Viscous stress tensor

$${\bf H}_U$$

$$= (H_x , H_y , H_z )$$, External Forces

$$H_s$$

External sources

# Fluid Equations

Conservation of fluid mass:

$\frac{\partial \rho}{\partial t} + \nabla \cdot (\rho U) = 0$

Conservation of fluid momentum:

$\frac{ \partial (\rho U)}{\partial t} + \nabla \cdot (\rho U U) + \nabla p = \nabla \cdot \tau + {\bf H}_U$

Velocity constraint:

$\nabla \cdot U = S$

where $$S$$ is zero by default, to model incompressible flow. The $$S \ne 0$$ case is discussed below.

Tracer(s):

$\frac{\partial \rho s}{\partial t} + \nabla \cdot (\rho s U) = \nabla \cdot \beta \nabla s + \rho H_s$

for conservatively advected scalars and

$\frac{\partial s}{\partial t} + U \cdot \nabla s = \nabla \cdot \beta \nabla s + H_s$

for passively advected scalars. In general, one could advect an arbitrary number of scalars.

IAMR has the ability to incorporate general, user-defined external forcing and source terms. The default behaviour is that $$H_c=0$$, and $${\bf H}_U$$ represents gravitational forces, with $${\bf H}_U= (0 , 0 , -\rho g )$$ in 3d and $${\bf H}_U= (0 , -\rho g )$$ in 2d, where $$g$$ is the magnitude of the gravitational acceleration. However, since by default, $$g=0$$, $${\bf H}_U = 0$$ unless ns.gravity is set (for more info see Physics Parameters).

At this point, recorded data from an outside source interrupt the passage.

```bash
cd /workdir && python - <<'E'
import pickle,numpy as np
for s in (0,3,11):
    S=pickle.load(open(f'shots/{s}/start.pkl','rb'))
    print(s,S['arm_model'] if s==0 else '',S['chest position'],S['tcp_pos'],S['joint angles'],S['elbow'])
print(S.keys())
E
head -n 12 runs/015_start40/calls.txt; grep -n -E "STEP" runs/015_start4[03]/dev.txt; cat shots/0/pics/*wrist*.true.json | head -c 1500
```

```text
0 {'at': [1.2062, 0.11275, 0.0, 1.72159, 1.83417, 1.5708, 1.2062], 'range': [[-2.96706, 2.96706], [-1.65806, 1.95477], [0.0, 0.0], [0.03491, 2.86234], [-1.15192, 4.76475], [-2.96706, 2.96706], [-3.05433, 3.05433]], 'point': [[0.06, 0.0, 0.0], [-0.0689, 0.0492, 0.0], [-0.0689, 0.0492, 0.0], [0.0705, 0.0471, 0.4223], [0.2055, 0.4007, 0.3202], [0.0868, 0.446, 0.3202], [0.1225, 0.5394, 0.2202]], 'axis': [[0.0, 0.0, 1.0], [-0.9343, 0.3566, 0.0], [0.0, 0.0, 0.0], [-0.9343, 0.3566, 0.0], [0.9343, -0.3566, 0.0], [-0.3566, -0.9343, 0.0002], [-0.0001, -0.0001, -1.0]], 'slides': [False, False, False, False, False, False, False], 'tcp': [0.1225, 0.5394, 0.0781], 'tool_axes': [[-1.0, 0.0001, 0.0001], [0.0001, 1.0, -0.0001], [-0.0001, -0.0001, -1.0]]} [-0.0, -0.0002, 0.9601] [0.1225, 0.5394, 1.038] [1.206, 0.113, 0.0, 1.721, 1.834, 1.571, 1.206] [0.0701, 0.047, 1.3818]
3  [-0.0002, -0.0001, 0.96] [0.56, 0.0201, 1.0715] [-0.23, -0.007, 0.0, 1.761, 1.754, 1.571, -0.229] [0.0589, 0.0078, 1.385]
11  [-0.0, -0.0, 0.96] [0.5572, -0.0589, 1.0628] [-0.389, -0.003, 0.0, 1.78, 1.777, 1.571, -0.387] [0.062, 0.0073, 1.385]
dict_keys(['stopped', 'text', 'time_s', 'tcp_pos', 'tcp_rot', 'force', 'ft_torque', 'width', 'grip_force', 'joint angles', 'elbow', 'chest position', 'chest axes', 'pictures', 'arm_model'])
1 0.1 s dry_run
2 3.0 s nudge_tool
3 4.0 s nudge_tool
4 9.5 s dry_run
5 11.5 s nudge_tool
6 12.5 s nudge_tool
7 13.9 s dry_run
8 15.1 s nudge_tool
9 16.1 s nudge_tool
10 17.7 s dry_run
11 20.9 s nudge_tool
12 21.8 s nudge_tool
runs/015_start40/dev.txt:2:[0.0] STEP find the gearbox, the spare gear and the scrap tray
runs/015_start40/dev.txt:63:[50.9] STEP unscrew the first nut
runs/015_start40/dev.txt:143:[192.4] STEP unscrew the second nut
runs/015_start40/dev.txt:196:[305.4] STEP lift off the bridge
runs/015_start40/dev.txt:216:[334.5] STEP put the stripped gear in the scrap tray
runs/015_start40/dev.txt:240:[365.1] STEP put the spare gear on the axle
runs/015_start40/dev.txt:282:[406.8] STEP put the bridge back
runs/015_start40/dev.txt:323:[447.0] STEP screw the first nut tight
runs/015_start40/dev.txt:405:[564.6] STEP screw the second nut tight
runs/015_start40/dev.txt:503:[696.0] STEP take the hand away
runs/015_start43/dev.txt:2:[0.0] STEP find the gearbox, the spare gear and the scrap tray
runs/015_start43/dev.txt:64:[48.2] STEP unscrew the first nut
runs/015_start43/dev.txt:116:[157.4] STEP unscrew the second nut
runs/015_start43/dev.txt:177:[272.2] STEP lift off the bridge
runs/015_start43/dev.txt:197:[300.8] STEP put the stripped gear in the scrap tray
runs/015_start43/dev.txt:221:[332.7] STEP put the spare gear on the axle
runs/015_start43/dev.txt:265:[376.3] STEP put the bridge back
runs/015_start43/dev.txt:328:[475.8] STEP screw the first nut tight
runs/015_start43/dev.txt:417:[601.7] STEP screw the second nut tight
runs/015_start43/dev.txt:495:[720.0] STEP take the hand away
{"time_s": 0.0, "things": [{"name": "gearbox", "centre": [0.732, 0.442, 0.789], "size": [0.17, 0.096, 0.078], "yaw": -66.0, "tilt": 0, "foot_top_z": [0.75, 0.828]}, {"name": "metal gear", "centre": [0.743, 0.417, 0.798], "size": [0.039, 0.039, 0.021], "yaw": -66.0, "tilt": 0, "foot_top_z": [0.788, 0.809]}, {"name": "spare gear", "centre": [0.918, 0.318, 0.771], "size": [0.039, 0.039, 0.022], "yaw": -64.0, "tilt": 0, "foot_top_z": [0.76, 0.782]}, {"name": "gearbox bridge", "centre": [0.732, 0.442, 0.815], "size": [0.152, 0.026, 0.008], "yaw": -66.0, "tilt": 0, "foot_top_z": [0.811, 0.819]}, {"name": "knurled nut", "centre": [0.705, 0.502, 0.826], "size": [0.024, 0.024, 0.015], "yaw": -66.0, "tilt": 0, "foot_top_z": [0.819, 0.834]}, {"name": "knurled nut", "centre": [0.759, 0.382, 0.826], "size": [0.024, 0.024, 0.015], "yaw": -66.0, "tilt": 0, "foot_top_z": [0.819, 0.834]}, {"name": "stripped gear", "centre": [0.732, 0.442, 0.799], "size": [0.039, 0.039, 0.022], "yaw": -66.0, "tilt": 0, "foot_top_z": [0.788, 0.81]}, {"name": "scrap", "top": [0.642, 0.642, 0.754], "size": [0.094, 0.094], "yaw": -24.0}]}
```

By default, IAMR solves the momentum equation in convective form. The inputs parameter ns.do_mom_diff = 1 is used to switch to conservation form. Tracers are passively advected by default. The inputs parameter ns.do_cons_trac = 1 switches the first tracer to conservative. A second tracer can be included with ns.do_trac2 = 1, and it can be conservatively advected with ns.do_cons_trac2 = 1.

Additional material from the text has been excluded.